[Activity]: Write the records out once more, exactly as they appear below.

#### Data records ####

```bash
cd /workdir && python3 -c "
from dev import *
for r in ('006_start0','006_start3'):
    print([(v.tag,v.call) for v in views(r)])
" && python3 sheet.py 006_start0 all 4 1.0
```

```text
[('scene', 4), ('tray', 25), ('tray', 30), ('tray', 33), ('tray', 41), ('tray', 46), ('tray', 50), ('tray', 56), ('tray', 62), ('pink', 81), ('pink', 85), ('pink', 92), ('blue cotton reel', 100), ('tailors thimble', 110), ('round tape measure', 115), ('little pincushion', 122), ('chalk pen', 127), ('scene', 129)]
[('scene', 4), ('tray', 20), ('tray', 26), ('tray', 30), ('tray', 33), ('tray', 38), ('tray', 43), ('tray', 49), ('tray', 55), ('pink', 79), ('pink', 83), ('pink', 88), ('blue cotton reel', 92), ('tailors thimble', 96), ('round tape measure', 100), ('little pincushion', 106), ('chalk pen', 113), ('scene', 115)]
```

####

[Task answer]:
```bash
cd /workdir && python3 -c "
from dev import *
for r in ('006_start0','006_start3'):
    print([(v.tag,v.call) for v in views(r)])
" && python3 sheet.py 006_start0 all 4 1.0
```

```text
[('scene', 4), ('tray', 25), ('tray', 30), ('tray', 33), ('tray', 41), ('tray', 46), ('tray', 50), ('tray', 56), ('tray', 62), ('pink', 81), ('pink', 85), ('pink', 92), ('blue cotton reel', 100), ('tailors thimble', 110), ('round tape measure', 115), ('little pincushion', 122), ('chalk pen', 127), ('scene', 129)]
[('scene', 4), ('tray', 20), ('tray', 26), ('tray', 30), ('tray', 33), ('tray', 38), ('tray', 43), ('tray', 49), ('tray', 55), ('pink', 79), ('pink', 83), ('pink', 88), ('blue cotton reel', 92), ('tailors thimble', 96), ('round tape measure', 100), ('little pincushion', 106), ('chalk pen', 113), ('scene', 115)]
```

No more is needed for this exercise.